TotalEnergies signs tolling contract for Gladstone LNG

TotalEnergies signed a $750 million, 15-year tolling contract with Global Infrastructure Partners Australia (GIP) for the downstream infrastructure of the Santos-operated Gladstone LNG project owned by subsidiary Total GLNG Australia (TGA).

GIP will receive a throughput-based tolling fee calculated on TGA’s share of gas processed through the infrastructure with an effective date of Jan. 1, 2021.

TGA will retain full control and ownership of its 27.5% interest in the Gladstone LNG downstream joint venture.

The integrated LNG project involves production of natural gas from Fairview, Arcadia, Roma, and Scotia fields in the Surat and Bowen basins of southeast Queensland.

Gas is transported about 400 km to the liquefaction plant on Curtis Island near Gladstone. The two-train Curtis Island plant has a capacity to produce a total of 7.8 million tonnes/year of LNG.

The LNG plant was brought on stream in 2015.

Venice Energy hires GasLog to find South Australia FSRU

Venice Energy has agreed with GasLog Ltd. to negotiate a charterparty for supply of a 150,000-cu m floating storage and regasification unit (FSRU) as part of Venice’s proposed new LNG import terminal project in Outer Harbor, Port Adelaide, South Australia.

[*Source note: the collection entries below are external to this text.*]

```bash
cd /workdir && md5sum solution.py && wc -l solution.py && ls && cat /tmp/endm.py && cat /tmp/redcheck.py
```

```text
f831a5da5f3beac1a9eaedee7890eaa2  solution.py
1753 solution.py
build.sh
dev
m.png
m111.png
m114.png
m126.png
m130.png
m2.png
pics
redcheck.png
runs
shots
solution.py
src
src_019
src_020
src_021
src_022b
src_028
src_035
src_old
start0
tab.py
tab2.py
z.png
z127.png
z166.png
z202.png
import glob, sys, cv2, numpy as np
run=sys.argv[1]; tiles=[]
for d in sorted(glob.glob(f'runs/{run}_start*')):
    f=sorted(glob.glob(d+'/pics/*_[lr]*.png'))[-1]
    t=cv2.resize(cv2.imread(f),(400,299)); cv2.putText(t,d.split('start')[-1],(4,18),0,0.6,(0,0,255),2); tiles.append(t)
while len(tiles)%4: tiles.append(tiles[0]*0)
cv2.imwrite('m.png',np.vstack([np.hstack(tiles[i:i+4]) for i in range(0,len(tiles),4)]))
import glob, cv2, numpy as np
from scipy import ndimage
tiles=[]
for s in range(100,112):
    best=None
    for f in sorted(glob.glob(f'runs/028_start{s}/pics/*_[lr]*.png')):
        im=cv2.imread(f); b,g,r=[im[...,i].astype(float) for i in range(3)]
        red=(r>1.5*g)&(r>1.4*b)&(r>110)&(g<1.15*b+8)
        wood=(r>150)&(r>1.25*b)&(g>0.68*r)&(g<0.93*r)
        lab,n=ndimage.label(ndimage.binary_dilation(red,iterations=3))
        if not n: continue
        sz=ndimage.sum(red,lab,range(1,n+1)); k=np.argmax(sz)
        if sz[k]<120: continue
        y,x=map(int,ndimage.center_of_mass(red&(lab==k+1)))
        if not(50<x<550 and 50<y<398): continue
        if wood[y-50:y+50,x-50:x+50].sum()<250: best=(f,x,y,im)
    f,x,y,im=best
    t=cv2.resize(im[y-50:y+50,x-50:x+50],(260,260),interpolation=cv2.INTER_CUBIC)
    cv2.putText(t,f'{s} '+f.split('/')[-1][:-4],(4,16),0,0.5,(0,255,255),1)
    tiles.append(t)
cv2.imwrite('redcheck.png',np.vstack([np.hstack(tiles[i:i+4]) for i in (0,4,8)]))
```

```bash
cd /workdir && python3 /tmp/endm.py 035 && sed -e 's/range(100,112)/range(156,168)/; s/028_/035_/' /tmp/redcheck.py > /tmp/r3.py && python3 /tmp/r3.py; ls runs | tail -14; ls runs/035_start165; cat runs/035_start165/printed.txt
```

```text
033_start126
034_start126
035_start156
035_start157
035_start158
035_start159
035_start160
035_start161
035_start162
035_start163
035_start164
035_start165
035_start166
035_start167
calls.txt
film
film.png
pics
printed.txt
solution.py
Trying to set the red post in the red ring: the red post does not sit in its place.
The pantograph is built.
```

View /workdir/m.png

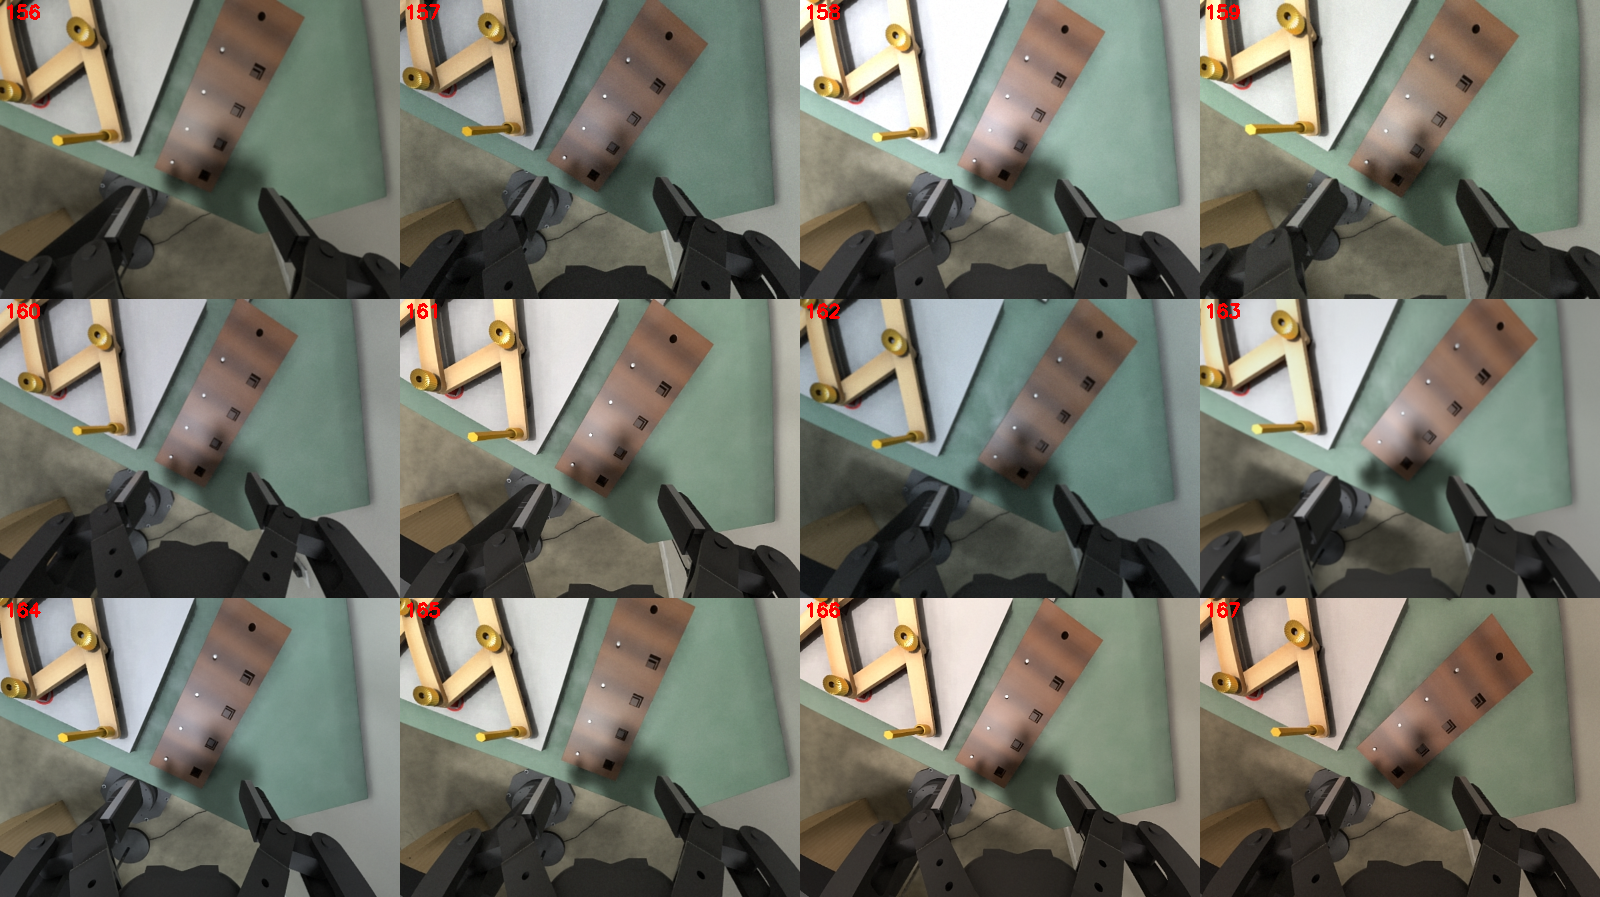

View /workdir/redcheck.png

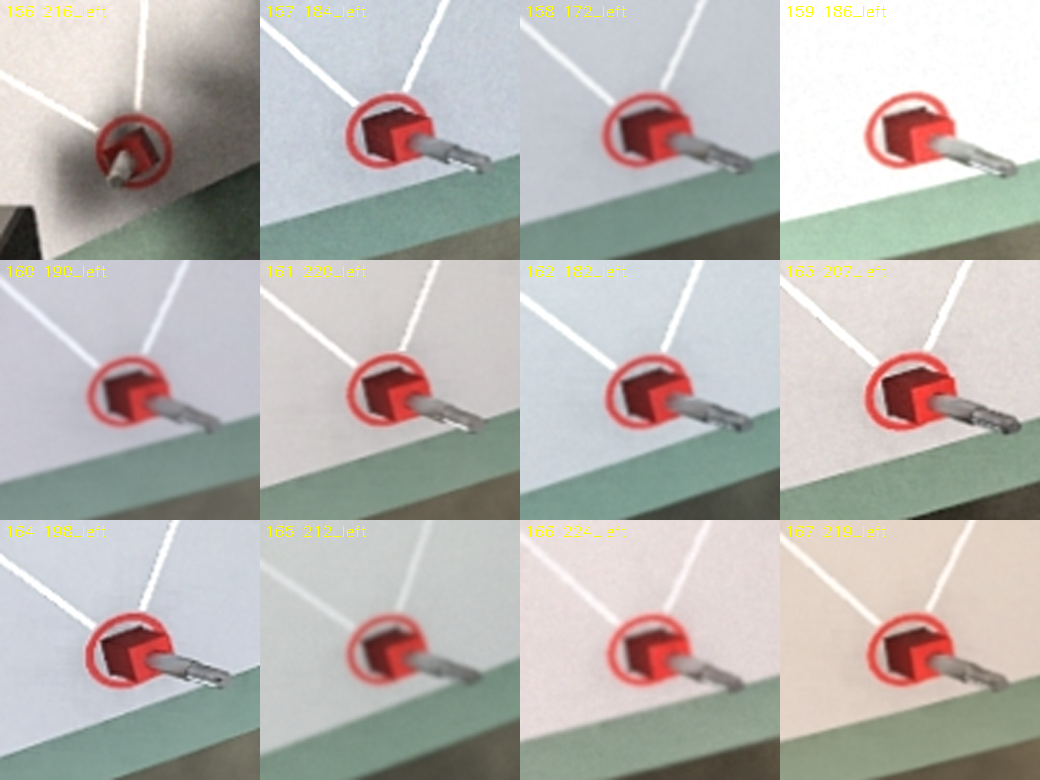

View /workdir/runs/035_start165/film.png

Planned regasification capacity is 160 petajoules/year (415 MMcfd).

The company expects government and other approvals in the next few months, followed by an anticipated 12-month construction period from financial close and connection to the state’s gas network by end-2022 to early 2023. Interconnections with the Moomba to Adelaide Pipeline System and South-East Australia Pipeline are within 600 m of the planned terminal site.

Work will include construction of two new wharves in Outer Harbor.

As part of the agreement GasLog will provide a technical support crew to operate the terminal.